Richard Evans

Personal information
- Full name: Richard Evans
- Born: 26 January 1945 (age 81) St. Helens, England

Playing information
- Position: Hooker
Club
| Years | Team | Pld | T | G | FG | P |
|  | Huyton |  |  |  |  |  |
| 1969–70 | Barrow |  |  |  |  |  |
| 1970–≥75 | Swinton |  |  |  |  |  |
| 1977–78 | Salford | 47 | 4 | 0 | 0 | 12 |
|  | Total | 47 | 4 | 0 | 0 | 12 |
Representative
| Years | Team | Pld | T | G | FG | P |
| 1973–75 | Lancashire | 6 | 0 | 0 | 0 | 0 |
| 1975–78 | Wales | 5 | 0 | 0 | 0 | 0 |
- Source:

= Richard Evans (rugby league) =

Wales international rugby league footballer

Richard "Dick" Evans (born 26 January 1945) is an English-born former rugby league footballer who played in the 1970s. He played at representative level for Wales, and at club level for Huyton, Barrow, Swinton and Salford, as a .

==Playing career==
Born in St Helens, Lancashire, Evans started his rugby league career at Huyton. He was signed by Barrow in April 1969.

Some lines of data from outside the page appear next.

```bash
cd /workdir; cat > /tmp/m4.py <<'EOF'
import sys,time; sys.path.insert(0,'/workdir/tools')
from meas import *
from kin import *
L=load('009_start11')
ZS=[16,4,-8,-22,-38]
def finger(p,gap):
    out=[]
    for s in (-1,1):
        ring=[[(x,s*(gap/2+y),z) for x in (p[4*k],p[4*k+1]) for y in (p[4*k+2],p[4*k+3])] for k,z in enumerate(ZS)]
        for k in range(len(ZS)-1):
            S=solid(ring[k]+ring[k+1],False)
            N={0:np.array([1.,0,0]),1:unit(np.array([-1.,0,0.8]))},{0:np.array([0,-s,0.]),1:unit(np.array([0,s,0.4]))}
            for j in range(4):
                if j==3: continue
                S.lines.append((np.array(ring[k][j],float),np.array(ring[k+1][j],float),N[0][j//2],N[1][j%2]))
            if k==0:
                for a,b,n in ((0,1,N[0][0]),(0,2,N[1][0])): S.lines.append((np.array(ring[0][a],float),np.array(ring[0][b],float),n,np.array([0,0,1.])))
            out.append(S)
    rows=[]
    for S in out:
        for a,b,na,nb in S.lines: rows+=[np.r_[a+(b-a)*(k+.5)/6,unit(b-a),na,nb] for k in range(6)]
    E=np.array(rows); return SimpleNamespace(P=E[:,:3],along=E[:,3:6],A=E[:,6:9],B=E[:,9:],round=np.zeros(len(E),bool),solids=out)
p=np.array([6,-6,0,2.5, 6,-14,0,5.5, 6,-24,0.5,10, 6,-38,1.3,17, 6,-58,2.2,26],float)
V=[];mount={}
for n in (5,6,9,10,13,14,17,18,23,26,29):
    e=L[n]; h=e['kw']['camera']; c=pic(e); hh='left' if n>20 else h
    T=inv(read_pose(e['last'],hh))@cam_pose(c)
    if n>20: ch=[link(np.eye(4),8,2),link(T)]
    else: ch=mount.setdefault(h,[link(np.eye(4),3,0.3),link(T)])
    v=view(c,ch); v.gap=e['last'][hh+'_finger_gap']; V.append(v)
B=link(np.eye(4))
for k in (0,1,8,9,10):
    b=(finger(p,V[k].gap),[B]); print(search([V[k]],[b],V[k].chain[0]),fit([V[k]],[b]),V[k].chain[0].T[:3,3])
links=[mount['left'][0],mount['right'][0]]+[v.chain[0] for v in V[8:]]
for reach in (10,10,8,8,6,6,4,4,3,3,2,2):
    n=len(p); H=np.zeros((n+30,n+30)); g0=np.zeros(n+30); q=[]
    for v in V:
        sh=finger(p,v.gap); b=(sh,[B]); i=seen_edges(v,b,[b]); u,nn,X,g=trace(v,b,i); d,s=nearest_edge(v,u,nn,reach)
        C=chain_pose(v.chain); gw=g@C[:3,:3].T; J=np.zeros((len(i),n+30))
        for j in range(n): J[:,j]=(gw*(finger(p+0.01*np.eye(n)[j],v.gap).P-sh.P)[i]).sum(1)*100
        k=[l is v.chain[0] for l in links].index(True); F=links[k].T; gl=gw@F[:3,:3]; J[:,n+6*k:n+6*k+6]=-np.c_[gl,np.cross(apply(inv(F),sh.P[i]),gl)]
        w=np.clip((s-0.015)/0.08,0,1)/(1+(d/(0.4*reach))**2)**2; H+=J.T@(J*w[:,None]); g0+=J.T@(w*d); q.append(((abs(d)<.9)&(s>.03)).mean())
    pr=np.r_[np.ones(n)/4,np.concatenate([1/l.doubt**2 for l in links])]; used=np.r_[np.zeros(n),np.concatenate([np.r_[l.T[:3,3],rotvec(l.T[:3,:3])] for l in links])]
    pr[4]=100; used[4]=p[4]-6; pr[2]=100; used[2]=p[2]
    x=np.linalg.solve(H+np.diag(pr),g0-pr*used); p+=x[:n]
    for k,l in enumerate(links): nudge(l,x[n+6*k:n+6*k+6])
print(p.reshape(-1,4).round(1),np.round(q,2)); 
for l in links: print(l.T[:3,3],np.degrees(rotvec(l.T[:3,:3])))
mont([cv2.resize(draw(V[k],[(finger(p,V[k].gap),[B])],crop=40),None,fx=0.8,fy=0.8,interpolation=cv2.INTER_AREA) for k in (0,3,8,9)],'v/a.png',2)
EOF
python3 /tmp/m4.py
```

In December 1970, Evans was signed by Swinton for a fee of £5,000.

==International honours==
Although born in England, Evans was eligible to play for Wales due to his Welsh ancestry. He won caps for Wales while at Swinton in the 1975 Rugby League World Cup against France (2 matches).